As I sit at my computer and see all the waving arms of bright yellow forsythia wishing me Good Morning, my thoughts turn to my mom.
With the lilac bush ready to bloom and send forth it's delicate scent beside what was once her bedroom window, I think of Mom. We planted that white lilac there just for her and its so light in fragrance compared to the heady purple.
Since our nights have warmed up, we sit and enjoy the sound of the peep frogs courting, something Mom and I loved to do when we lived in the country, and now I enjoy listening to them with my hubby. He will drive me to the largest pond in the area and we will sit until I have my fill of them. Music to my ears but I'm sure not to the neighbors living beside the pond. I so love the water concerts they put on for all to enjoy and they end much too soon to suit me.
I have always loved the night sounds and remember hating the time we traveled, staying at KOA parks and Good Sam's which were usually close to the connecting highways. The sound of traffic and truck tires whining on the concrete set my teeth on edge. I was missing the soothing sound of my night critters.
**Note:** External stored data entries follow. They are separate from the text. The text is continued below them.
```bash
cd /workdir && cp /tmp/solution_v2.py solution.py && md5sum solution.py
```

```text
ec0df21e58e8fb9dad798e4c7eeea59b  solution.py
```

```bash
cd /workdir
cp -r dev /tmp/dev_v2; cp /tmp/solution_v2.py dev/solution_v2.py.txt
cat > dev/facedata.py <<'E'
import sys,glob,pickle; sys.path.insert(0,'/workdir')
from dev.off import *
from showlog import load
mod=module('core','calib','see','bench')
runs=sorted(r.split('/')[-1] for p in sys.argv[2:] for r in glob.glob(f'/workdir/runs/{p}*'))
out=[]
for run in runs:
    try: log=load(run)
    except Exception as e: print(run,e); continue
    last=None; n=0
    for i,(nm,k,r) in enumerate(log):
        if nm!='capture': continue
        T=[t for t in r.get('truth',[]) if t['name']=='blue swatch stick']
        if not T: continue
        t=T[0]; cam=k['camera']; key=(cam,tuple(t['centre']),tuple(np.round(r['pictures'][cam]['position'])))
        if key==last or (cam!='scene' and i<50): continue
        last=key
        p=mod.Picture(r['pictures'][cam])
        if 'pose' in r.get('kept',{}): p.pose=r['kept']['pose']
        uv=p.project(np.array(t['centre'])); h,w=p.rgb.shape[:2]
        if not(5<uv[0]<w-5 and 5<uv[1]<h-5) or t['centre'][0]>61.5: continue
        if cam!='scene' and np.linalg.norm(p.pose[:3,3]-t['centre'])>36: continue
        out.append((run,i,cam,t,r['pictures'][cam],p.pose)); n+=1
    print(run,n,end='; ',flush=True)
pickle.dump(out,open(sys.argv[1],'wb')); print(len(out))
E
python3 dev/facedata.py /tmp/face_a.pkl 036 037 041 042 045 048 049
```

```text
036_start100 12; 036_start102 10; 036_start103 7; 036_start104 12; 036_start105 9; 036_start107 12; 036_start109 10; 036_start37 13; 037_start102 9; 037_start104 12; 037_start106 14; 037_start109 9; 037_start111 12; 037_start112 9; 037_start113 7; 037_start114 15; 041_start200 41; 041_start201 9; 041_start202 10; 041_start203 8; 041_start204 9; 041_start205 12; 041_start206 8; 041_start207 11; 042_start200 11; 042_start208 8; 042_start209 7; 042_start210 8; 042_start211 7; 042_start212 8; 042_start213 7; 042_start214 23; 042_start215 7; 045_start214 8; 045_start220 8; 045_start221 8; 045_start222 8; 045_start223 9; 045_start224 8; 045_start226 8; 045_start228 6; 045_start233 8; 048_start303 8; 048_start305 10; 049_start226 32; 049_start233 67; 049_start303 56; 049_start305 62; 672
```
I look out the window to reassure myself that everything in my world is as it should be. The slight breeze, the branches of the trees gently dancing and looking forward to the opening of their new green leaves. The brook just barely running since we have had warm dry days but I can still see the shining water as it winnows its way sluggishly through all the dead fallen leaves.
It's nearly the end of April and soon it will be May. No wonder my thoughts have turned to Mom. Everything she loved is in bloom, even the majestic magnolia. It will soon be Mother's Day and then her birthday. I always brought her a huge bouquet of deep purple lilacs on her birthday. She preferred them to store bought flowers. She love wildflowers and music. She was so light on her feet and made dancing look so easy. She tried to teach me but I was stiff as a board so kept my dancing attempts to my bedroom when I listened to my radio.
I did inherit my love of music from her and my love of wildlife, but somehow she failed to impart the simple movement of dance to my uncooperative legs and feet. However, she did leave me with memories of all the musicals we attended when I was a child and I still remember the words to most of the songs and sing them often. Yes, I remember you Mom and I miss you. Especially now, your favorite time of the year, and mine.